Joseph S. Nye, ancien doyen de l’École de gouvernement d’Harvard, croit pouvoir affirmer dans le Taipei Times que la mondialisation n’est pas un facteur d’américanisation du monde. Bien sûr, il y a un attrait de l’american way of life qui pousse les gens à porter les mêmes marques de vêtement partout dans le monde, mais la diversité subsite, sous-jacente. L’évolution des techniques n’implique pas l’américanisation d’autant que, dans le futur, les techniques modernes ne seront plus l’apanage des seuls Américains. Certes, mais tout cela repose sur une confusion de vocabulaire : la globalisation, ce n’est pas la conséquence des nouvelles technologies de la communication, mais une idéologie qui permet à un pouvoir économique transnational, appuyé par le pouvoir militaire US, de dominer le monde. Il n’y a aucune raison pour que l’Internet suscite de l’antiaméricanisme, mais il y en a beaucoup pour que la destruction des États-nations et des démocraties qui s’y épanouissaient provoque un fort ressentiment contre le pouvoir coercitif du Pentagone.

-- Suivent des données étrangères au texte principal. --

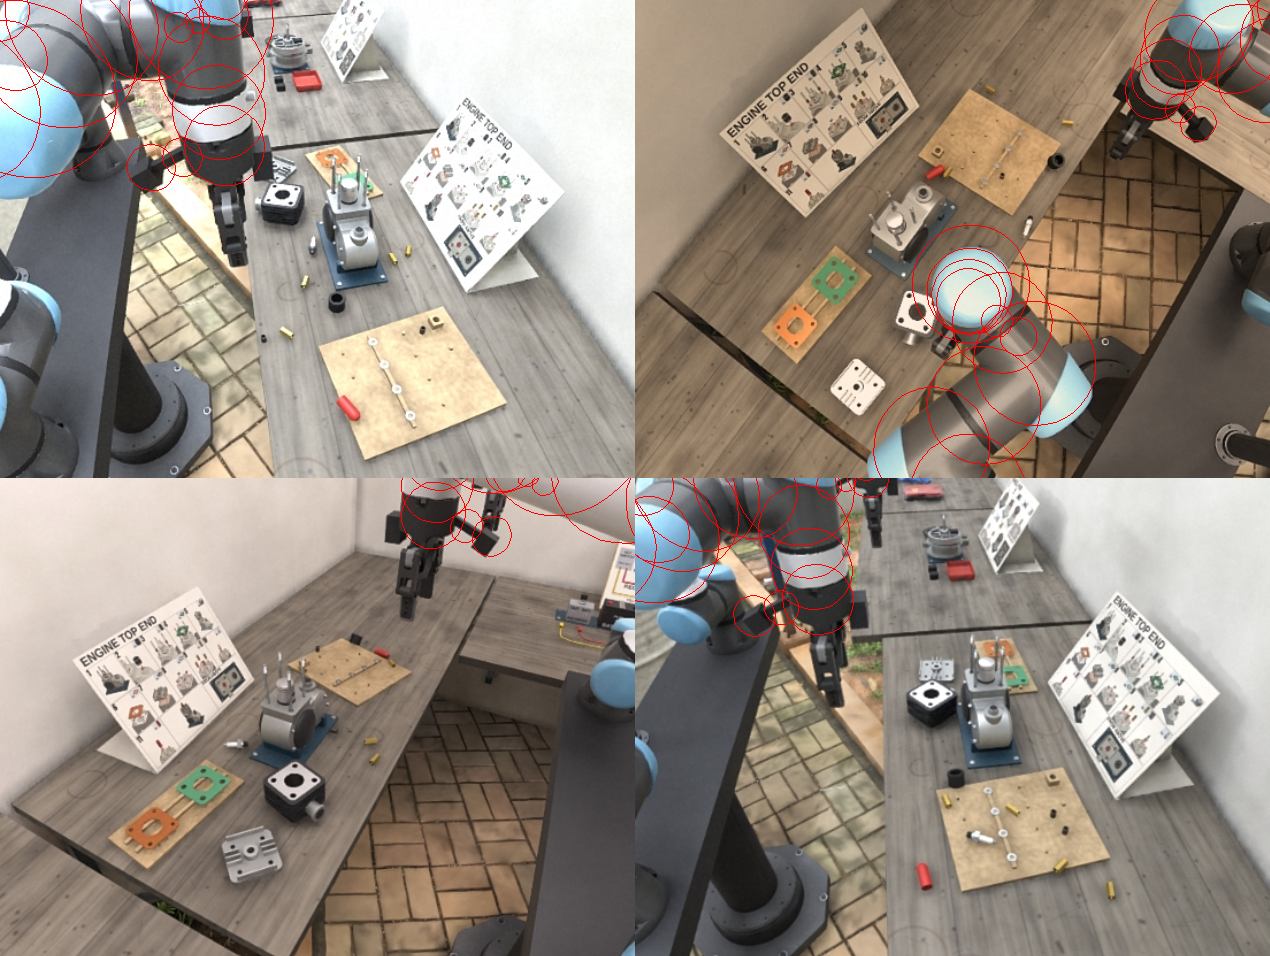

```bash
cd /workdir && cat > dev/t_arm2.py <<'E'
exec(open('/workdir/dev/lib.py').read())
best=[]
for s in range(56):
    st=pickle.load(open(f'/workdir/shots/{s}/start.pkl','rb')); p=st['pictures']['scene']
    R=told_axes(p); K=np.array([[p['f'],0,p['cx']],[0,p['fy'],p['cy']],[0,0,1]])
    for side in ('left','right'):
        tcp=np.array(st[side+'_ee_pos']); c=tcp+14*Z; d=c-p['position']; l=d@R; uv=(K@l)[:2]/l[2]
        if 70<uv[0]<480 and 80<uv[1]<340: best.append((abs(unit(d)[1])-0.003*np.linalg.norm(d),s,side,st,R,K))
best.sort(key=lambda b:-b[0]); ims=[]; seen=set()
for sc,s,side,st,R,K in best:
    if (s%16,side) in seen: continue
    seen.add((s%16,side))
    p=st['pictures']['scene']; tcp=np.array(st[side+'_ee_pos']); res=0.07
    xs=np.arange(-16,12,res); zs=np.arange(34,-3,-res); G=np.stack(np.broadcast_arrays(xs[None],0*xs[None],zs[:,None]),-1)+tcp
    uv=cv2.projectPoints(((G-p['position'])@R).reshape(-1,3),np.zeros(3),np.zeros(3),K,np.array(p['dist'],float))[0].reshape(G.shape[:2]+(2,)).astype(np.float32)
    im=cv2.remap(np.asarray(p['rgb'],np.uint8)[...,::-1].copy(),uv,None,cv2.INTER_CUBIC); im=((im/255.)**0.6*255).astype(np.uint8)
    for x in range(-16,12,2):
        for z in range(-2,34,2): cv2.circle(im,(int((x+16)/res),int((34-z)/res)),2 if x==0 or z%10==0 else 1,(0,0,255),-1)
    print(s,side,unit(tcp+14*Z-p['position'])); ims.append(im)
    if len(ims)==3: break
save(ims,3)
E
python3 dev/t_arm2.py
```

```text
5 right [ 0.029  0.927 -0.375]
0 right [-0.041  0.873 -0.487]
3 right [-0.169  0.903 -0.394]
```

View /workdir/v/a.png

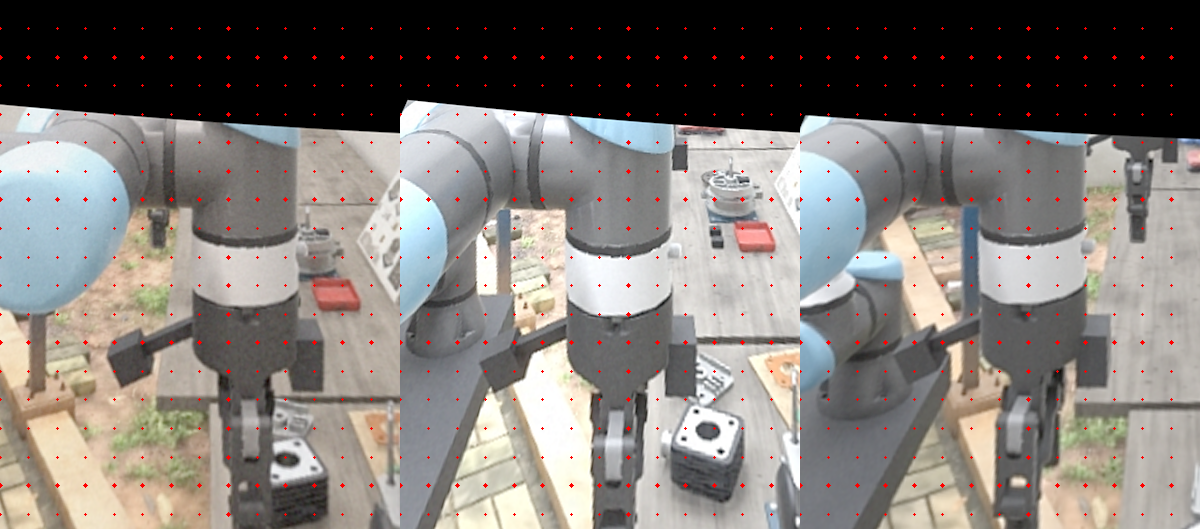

Hors de toute réflexion rationnelle, André Glucksman poursuit ses chimères dans Le Figaro : puisque l’URSS était un monstre, les États-Unis sont un modèle et ceux qui le critiquent sont des antisémites. Pour justifier de ses slogans, le polémiste assure que les Français tentent de se rassurer en se persuadant que les États-Unis victimes sont des bourreaux. Sans entrer dans une telle confusion, on observera seulement qu’en fait de victimes, il y a beaucoup de gens moins bien lotis que les États-uniens. C’est là une remarque, paraît-il indécente, que nous formulions déjà lorsque on nous imposa trois minutes de silence planétaire au lendemain d’attentats à New York et Washington.